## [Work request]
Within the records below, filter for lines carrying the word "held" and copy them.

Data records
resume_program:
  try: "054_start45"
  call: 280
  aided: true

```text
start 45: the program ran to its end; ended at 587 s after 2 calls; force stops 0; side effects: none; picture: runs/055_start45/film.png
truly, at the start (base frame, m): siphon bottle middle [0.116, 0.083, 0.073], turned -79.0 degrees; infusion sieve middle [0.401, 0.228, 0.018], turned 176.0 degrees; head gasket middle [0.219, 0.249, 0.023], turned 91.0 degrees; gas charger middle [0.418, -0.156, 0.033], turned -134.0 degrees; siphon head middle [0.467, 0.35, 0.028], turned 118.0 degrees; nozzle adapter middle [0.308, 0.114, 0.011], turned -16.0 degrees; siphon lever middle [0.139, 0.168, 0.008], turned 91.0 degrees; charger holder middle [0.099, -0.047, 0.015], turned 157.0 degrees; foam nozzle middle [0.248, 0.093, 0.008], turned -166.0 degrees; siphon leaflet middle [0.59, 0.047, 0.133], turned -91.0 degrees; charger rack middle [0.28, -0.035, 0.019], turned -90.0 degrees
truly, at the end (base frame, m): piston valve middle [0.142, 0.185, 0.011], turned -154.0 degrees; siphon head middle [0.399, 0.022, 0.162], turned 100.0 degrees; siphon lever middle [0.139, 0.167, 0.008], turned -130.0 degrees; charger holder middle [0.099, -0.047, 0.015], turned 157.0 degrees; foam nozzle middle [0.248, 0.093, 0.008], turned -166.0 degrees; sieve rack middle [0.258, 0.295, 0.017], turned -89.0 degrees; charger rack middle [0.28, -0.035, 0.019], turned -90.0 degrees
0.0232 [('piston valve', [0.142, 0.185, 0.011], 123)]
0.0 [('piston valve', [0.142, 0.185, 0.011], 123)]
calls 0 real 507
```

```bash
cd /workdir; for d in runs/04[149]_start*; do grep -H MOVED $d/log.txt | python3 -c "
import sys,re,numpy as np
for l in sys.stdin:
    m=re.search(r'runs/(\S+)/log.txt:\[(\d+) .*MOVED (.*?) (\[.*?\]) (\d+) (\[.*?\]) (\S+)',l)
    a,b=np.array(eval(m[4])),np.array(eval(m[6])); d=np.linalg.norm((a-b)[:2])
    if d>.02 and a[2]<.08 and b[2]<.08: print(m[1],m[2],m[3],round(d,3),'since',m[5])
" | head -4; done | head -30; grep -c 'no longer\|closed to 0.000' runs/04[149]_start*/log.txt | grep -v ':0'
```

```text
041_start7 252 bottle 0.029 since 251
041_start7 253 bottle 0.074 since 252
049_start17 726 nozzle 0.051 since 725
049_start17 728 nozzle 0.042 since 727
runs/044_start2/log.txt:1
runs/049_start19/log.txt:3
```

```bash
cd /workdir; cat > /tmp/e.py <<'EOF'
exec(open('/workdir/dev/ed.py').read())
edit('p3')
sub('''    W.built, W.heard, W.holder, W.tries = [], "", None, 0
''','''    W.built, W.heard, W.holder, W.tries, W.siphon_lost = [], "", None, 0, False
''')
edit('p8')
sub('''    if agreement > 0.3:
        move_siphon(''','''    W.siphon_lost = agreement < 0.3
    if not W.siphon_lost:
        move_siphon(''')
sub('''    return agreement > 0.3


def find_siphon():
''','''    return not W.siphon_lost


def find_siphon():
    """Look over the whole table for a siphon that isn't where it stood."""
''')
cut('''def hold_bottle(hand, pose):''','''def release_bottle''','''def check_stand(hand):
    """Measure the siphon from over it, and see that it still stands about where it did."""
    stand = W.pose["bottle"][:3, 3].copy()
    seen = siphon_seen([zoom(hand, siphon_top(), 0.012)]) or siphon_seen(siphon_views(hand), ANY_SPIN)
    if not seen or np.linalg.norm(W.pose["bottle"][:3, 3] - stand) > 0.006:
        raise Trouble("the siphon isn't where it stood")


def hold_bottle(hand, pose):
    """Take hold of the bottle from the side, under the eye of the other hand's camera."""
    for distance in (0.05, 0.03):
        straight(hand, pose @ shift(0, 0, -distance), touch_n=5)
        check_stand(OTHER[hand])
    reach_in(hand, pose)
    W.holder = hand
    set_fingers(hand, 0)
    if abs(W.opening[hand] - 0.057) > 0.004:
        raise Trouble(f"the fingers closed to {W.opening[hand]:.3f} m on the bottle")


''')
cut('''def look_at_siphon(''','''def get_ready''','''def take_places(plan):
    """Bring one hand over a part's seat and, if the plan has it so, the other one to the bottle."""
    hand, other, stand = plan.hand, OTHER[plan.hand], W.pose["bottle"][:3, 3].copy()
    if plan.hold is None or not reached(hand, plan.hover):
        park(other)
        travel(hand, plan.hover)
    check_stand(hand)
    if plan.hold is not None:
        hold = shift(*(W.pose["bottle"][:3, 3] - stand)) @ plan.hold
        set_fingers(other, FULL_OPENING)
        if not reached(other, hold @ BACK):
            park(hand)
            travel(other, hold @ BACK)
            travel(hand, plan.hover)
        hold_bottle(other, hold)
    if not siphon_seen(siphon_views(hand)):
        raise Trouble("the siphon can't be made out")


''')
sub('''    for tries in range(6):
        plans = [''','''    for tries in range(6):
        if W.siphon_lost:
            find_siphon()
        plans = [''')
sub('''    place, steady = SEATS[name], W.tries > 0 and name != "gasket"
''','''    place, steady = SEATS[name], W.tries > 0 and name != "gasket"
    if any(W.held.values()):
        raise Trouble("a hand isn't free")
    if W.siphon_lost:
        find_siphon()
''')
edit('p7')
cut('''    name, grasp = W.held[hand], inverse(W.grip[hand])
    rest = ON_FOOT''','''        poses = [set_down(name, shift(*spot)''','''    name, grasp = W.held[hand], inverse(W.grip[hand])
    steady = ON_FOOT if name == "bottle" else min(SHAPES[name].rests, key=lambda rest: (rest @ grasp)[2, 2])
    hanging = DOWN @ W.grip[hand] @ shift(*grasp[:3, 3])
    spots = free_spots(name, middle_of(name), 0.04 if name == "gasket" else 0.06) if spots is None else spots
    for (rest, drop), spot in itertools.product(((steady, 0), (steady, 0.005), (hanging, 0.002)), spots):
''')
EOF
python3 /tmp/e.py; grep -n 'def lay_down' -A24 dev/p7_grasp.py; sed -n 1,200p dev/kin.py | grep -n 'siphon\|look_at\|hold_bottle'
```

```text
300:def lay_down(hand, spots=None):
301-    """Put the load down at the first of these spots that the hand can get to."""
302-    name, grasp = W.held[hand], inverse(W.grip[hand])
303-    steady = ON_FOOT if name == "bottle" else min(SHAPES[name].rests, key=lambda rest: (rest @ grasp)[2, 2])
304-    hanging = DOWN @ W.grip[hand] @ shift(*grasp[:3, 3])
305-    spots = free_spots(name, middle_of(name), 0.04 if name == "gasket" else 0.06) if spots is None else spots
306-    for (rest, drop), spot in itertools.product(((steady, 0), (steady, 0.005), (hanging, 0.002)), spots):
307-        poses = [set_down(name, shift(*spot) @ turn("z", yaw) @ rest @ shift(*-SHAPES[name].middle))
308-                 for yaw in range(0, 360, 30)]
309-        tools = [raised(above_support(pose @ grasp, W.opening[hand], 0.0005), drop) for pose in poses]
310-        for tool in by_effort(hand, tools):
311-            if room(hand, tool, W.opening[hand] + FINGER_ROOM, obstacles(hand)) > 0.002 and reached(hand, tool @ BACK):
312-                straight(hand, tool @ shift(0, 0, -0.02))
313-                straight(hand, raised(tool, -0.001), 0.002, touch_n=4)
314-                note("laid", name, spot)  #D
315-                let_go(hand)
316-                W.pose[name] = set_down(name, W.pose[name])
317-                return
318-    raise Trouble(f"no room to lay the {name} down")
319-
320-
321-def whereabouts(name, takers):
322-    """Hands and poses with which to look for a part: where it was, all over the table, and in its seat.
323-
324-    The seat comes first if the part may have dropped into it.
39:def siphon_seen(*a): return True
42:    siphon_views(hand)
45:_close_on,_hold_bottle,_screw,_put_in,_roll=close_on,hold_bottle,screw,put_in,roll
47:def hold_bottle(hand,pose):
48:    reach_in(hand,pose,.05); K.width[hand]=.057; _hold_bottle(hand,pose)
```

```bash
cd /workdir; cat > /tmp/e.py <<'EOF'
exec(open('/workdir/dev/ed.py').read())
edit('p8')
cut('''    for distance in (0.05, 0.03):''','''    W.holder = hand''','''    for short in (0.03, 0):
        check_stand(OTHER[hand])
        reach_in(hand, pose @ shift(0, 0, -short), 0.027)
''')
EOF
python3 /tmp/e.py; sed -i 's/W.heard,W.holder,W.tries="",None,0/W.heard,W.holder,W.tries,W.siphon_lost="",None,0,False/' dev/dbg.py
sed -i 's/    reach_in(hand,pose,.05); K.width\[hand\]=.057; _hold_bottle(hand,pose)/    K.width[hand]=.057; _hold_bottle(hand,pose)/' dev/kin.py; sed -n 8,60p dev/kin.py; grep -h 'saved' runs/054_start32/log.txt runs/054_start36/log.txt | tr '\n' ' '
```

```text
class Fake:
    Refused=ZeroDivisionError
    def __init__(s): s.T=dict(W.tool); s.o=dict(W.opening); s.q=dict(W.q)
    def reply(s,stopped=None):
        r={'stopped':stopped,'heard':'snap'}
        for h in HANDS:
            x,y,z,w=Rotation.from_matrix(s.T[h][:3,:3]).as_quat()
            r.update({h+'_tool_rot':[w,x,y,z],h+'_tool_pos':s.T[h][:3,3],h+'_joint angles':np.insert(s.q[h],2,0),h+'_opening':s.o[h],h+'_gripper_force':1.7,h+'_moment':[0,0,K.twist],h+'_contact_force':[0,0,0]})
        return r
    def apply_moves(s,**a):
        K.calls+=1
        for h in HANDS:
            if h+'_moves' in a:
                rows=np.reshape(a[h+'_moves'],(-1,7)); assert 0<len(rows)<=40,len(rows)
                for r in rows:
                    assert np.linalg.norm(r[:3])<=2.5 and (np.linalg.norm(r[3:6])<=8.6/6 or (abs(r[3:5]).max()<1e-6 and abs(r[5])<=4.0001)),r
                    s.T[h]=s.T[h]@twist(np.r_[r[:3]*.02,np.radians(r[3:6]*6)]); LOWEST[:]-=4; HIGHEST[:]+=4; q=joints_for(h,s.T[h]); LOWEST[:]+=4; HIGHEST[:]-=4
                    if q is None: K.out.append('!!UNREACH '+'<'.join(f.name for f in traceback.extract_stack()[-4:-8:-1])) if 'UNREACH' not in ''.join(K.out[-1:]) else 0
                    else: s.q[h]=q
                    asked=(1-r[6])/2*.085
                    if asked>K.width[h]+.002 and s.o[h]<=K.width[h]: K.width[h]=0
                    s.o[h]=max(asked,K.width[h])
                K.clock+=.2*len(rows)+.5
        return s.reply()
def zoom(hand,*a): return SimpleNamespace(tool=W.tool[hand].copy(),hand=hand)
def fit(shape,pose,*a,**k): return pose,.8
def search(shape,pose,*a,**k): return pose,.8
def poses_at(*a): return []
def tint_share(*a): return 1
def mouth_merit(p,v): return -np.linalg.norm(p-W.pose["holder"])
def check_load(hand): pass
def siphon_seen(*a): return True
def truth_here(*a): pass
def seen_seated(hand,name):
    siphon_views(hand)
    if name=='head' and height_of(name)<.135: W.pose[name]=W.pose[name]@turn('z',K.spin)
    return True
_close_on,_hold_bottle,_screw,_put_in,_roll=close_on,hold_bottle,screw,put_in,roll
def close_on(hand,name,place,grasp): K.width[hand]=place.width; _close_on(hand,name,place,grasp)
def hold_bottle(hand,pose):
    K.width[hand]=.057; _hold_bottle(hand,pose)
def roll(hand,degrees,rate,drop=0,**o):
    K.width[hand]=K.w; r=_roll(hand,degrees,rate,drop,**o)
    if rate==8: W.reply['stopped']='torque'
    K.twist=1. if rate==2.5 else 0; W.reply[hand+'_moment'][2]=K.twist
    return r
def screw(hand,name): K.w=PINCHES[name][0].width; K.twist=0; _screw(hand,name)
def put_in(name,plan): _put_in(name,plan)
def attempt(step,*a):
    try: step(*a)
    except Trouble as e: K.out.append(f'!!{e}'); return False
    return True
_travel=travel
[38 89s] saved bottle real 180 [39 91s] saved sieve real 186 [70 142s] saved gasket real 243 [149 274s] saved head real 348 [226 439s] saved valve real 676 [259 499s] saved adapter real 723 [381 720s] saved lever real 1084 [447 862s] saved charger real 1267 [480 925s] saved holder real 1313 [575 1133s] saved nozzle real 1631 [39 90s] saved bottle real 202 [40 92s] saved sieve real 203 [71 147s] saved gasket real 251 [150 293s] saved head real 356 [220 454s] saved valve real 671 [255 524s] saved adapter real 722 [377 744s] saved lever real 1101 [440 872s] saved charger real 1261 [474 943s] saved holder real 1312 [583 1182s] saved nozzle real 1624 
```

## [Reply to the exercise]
    if any(W.held.values()):
cut('''    name, grasp = W.held[hand], inverse(W.grip[hand])
    rest = ON_FOOT''','''        poses = [set_down(name, shift(*spot)''','''    name, grasp = W.held[hand], inverse(W.grip[hand])
302-    name, grasp = W.held[hand], inverse(W.grip[hand])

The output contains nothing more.